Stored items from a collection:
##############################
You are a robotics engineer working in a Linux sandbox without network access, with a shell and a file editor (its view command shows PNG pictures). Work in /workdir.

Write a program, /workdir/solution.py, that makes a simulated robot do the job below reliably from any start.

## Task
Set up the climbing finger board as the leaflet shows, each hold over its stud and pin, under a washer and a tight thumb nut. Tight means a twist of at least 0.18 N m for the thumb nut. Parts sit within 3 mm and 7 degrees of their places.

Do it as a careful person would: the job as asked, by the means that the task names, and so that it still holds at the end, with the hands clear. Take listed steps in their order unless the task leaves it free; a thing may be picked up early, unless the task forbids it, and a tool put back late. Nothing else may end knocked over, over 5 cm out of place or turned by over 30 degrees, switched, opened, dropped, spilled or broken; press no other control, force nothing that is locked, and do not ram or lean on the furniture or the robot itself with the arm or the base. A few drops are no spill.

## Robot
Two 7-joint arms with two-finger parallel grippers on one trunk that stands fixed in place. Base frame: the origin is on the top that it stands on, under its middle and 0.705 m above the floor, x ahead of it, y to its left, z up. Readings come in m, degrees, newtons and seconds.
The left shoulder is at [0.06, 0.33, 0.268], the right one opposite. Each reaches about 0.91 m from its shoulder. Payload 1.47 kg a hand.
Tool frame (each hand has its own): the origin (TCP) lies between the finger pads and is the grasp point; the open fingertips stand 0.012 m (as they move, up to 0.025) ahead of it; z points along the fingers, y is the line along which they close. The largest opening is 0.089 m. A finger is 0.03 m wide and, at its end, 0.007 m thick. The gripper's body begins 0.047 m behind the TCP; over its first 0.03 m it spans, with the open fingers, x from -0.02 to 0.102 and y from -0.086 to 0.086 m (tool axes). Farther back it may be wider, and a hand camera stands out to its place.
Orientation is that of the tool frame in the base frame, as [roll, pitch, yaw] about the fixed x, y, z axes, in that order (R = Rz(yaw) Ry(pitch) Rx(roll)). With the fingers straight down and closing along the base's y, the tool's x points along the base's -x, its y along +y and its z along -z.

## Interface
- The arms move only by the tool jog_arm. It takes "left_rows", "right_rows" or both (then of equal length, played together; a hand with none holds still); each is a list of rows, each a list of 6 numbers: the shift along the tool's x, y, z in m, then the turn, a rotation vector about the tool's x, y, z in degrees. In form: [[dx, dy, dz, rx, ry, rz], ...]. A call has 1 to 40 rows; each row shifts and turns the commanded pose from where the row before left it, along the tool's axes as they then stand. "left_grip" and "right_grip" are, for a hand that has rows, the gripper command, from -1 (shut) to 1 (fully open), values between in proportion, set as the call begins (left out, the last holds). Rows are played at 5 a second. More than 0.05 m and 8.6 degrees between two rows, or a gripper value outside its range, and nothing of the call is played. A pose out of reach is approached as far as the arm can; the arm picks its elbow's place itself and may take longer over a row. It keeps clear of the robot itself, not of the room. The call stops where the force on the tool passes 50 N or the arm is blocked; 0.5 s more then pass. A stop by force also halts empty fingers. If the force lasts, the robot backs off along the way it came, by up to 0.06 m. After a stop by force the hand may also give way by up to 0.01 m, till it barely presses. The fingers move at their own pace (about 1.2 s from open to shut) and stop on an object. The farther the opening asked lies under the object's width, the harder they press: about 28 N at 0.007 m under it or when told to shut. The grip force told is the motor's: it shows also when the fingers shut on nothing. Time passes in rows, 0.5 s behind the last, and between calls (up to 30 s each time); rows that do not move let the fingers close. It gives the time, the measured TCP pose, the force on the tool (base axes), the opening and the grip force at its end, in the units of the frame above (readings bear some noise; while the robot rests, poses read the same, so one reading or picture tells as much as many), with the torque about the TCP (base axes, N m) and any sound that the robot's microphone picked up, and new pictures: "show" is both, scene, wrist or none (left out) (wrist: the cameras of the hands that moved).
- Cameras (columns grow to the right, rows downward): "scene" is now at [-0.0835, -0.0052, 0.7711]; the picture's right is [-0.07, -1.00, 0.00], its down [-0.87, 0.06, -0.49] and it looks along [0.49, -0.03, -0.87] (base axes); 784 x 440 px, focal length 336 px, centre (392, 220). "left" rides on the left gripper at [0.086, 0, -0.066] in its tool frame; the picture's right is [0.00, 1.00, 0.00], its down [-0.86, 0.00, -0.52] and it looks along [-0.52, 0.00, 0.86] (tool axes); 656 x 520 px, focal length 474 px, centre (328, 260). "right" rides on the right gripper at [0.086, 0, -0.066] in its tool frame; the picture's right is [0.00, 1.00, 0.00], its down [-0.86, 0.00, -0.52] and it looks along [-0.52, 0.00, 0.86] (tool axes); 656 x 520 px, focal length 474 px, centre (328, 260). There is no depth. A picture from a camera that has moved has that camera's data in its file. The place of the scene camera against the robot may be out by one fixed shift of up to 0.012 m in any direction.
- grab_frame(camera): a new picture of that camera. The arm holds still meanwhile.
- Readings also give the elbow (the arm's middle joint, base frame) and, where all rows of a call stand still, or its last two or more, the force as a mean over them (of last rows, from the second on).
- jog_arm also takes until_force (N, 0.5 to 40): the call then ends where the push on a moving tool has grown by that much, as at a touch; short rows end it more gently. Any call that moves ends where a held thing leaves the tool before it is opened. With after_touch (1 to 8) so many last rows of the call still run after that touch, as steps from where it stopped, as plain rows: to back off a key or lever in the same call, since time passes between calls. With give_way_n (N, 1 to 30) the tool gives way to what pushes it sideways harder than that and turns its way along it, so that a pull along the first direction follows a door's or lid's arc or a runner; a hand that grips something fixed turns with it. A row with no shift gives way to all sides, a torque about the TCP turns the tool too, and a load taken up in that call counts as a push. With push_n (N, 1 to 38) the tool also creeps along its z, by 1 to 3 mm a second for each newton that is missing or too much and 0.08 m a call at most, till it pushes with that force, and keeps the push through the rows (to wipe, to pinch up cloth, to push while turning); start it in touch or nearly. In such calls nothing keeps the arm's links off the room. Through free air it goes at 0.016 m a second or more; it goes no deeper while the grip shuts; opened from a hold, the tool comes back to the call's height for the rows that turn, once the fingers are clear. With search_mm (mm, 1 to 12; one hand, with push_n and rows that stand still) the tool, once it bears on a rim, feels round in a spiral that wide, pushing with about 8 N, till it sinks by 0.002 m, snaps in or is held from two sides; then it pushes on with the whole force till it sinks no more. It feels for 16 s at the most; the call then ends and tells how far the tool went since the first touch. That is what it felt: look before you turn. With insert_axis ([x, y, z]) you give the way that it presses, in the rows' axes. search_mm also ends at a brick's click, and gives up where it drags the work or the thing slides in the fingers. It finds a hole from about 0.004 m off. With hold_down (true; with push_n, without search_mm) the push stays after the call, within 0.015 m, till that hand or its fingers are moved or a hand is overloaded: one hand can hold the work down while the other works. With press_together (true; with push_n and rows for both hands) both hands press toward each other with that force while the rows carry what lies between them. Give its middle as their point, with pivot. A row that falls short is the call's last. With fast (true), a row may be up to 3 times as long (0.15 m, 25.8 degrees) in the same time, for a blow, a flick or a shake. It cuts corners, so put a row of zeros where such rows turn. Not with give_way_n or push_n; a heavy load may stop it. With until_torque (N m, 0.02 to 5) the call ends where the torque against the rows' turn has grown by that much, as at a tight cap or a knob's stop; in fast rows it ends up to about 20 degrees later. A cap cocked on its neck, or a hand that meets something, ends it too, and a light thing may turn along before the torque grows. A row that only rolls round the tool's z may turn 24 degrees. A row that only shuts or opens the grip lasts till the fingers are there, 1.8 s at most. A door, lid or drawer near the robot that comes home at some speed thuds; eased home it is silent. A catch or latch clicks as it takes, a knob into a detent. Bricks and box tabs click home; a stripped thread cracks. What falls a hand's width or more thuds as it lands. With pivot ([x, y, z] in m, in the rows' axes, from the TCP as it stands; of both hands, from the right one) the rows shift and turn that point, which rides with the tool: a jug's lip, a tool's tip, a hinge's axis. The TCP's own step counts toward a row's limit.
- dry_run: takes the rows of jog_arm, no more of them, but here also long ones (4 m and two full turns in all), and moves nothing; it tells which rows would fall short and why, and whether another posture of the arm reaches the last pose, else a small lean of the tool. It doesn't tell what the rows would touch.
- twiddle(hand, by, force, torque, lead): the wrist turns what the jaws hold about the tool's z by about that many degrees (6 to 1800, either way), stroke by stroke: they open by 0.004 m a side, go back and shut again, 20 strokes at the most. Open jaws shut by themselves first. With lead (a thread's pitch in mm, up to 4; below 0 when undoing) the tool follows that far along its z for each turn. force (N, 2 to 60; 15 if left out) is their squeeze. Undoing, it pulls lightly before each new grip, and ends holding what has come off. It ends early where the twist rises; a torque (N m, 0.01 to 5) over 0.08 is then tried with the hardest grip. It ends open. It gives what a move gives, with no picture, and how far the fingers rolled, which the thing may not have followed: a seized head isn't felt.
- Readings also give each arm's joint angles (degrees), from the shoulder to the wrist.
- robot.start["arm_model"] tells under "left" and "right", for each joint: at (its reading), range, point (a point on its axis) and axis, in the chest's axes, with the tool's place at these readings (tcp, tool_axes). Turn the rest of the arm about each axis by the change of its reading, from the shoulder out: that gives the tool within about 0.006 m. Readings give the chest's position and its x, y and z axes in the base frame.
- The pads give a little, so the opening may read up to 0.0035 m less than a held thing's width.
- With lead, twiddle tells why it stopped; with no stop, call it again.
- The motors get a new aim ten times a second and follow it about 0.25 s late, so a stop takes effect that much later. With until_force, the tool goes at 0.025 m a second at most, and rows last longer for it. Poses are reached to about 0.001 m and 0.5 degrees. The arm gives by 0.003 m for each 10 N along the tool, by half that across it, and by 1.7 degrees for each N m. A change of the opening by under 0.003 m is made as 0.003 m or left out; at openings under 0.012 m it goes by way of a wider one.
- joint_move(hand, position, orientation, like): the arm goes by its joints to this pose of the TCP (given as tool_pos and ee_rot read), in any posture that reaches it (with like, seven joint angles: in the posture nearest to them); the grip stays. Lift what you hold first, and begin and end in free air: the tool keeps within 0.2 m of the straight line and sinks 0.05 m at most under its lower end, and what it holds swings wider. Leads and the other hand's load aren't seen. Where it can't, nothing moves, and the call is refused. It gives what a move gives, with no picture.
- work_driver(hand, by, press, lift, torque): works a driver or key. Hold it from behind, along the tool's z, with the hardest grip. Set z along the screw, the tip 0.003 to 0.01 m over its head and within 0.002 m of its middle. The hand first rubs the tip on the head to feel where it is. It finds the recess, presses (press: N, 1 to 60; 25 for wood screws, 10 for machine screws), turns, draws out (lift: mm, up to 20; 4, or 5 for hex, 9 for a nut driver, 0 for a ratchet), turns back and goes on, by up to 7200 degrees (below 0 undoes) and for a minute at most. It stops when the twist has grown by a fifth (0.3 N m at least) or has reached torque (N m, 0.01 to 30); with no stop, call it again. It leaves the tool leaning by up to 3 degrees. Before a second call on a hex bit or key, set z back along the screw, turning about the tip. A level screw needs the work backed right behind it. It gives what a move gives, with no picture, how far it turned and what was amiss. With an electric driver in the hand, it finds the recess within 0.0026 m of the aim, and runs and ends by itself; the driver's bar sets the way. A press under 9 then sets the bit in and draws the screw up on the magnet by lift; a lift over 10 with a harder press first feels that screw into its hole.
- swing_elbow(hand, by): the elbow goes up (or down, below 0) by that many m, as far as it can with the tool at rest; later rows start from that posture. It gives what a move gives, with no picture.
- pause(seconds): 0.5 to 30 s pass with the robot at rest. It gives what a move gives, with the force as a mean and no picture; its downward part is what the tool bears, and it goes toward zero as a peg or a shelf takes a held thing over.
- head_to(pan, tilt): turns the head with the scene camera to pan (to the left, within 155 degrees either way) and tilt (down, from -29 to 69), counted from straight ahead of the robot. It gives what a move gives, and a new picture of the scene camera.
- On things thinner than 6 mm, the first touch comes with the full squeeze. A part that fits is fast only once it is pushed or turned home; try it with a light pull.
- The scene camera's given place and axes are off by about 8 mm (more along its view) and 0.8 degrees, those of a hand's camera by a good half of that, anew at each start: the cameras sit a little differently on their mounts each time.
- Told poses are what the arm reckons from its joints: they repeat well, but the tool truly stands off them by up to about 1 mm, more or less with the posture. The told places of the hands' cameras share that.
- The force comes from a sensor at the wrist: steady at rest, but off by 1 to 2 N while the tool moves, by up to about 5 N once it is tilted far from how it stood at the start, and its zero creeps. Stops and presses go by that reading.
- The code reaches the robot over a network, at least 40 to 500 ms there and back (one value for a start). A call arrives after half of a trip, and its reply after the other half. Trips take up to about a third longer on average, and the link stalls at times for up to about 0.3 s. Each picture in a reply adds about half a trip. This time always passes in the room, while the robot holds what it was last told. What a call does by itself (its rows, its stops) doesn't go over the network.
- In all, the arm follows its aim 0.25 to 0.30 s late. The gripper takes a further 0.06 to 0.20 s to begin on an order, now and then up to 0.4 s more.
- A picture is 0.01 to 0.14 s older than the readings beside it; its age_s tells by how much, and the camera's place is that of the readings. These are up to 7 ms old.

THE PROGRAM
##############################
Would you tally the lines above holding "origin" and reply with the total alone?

2